Deutschland eine schwere Waffe für die Ukraine

Die Gewerkschaft erhöht den Druck auf Bundeskanzler Scholz – und setzt auf eine Ampelteilung

Zustand: 07:14 Lesezeit: 2 Minuten

“Beitrittsstatus ist nutzlos für Krieg”

Die Reise von Olaf Scholz nach Kiew sei ein “starkes politisches Signal”, sagt Ex-General Klaus Wittmann. Er sagt aber auch, dass dies die Versäumnisse bei der Unterstützung der Ukraine nicht kompensiere. Und er richtet eine klare Bitte an die Bundesregierung.

Die Gewerkschaft will Bundeskanzler Scholz (SPD) auffordern, der Ukraine mit schweren Waffen gegen Russland zu helfen. Bisher stecken alle Pläne dazu in der Ankündigungs- und Vorbereitungsphase.

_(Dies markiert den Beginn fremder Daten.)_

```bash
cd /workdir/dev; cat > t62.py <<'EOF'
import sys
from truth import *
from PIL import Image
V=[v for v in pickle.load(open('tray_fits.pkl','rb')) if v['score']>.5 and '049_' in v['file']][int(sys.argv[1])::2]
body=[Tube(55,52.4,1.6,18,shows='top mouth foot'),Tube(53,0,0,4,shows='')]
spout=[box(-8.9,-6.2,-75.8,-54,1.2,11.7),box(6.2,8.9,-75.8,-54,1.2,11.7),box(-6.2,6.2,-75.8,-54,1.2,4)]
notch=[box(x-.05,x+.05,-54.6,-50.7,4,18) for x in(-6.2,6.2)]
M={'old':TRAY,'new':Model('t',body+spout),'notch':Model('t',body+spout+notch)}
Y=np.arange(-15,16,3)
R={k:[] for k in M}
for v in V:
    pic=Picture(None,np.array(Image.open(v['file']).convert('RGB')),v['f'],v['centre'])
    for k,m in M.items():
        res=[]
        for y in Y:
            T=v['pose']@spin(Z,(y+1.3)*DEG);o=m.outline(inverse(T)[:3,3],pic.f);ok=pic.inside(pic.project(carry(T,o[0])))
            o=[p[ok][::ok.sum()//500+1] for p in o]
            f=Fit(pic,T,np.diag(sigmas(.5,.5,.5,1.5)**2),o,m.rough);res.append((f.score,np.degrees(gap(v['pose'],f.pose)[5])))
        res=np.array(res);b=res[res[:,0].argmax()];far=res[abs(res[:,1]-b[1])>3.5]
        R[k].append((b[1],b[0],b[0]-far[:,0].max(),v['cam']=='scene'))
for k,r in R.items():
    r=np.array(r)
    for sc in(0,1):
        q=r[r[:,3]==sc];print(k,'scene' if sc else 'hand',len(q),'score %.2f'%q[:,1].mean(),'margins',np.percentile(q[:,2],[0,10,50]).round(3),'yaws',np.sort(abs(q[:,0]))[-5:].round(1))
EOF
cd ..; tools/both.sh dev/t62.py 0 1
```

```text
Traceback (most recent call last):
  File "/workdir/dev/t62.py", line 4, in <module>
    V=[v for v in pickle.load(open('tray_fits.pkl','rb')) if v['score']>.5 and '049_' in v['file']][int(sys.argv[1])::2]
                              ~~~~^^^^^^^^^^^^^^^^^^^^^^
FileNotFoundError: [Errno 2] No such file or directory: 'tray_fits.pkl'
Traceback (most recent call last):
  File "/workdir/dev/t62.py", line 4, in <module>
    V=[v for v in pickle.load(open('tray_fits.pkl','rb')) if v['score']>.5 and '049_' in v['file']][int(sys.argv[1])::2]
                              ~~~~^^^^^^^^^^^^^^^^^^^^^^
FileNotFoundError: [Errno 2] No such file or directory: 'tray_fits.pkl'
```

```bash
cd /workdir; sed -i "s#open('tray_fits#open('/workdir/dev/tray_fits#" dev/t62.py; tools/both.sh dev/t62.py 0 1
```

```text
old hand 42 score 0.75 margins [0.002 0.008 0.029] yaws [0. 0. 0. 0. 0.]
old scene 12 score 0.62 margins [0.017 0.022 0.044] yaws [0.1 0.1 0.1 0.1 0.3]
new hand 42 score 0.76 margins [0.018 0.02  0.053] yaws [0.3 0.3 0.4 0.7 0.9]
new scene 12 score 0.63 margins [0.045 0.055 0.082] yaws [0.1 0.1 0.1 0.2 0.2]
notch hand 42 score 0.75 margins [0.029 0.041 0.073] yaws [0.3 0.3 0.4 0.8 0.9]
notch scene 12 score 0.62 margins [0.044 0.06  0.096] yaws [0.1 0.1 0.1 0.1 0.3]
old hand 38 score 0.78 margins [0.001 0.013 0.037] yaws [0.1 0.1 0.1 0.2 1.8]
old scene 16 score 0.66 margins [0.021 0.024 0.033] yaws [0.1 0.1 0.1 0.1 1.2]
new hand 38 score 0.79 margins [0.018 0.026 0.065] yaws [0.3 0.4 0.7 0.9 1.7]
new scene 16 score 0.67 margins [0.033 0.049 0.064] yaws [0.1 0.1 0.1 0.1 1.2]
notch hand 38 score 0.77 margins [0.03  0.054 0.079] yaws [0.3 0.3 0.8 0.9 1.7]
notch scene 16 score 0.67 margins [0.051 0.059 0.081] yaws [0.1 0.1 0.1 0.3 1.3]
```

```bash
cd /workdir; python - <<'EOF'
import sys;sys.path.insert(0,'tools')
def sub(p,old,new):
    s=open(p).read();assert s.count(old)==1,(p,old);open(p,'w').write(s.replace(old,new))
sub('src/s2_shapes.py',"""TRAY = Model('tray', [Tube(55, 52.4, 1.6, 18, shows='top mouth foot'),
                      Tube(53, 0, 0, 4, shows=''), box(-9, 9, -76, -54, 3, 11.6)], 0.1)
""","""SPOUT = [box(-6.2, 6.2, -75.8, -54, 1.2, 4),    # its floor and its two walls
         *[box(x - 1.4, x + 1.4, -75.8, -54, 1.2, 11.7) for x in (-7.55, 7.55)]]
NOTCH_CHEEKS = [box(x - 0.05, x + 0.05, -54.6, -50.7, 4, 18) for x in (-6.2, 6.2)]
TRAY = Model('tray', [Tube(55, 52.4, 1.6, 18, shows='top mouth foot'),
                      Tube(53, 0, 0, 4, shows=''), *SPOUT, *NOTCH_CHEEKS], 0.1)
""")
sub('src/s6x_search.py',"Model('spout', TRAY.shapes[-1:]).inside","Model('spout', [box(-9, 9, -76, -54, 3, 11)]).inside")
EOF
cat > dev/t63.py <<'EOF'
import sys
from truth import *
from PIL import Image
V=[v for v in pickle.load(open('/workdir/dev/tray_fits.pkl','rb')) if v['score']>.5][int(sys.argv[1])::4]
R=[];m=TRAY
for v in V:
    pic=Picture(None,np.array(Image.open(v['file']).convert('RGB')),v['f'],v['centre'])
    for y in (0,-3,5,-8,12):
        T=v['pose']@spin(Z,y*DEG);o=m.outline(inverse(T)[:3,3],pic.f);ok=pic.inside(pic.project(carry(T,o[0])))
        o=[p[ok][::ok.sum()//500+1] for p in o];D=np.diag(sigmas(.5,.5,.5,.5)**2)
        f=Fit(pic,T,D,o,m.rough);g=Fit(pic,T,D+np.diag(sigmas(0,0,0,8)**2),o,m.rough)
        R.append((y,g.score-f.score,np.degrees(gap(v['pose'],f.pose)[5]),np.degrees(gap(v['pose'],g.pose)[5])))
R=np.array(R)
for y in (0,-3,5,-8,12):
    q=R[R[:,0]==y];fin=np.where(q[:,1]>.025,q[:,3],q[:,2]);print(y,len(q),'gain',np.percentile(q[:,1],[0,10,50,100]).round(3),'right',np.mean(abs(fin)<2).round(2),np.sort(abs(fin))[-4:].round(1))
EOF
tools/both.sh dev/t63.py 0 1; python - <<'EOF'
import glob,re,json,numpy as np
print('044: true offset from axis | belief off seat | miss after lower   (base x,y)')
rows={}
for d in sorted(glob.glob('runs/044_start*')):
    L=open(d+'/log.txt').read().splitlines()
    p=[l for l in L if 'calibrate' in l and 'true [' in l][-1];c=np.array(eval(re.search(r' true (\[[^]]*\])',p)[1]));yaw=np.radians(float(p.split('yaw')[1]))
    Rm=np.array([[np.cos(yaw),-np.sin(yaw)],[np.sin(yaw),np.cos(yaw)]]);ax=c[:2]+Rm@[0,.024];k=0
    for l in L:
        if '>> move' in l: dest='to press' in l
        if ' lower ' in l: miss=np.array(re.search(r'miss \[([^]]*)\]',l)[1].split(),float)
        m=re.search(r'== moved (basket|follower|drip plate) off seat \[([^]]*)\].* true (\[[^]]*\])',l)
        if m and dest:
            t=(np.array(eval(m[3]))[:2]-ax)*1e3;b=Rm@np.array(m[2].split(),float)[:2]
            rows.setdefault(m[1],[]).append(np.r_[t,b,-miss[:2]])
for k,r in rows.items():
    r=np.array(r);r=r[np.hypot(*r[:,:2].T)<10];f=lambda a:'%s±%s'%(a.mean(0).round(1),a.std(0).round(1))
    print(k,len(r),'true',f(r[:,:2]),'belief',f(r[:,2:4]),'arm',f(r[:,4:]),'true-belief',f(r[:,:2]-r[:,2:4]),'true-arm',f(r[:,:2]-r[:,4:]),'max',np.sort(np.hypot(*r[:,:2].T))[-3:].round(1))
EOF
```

Die CDU/CSU übernimmt bewusst FDP-Positionen.

Unmittelbar nach dem Besuch von Bundeskanzler Olaf Scholz (SPD) in Kiew verstärkte die Union den Druck, schwere Waffen zu liefern. Für eine Regierungserklärung vor dem G-7-Gipfel von Scholz in Elmau am Mittwoch im Bundestag hat die Fraktion von HDZ und HSS einen Vorschlag vorgelegt, in dem die Regierung aufgefordert wird, endlich die versprochene militärische Ausrüstung zu liefern.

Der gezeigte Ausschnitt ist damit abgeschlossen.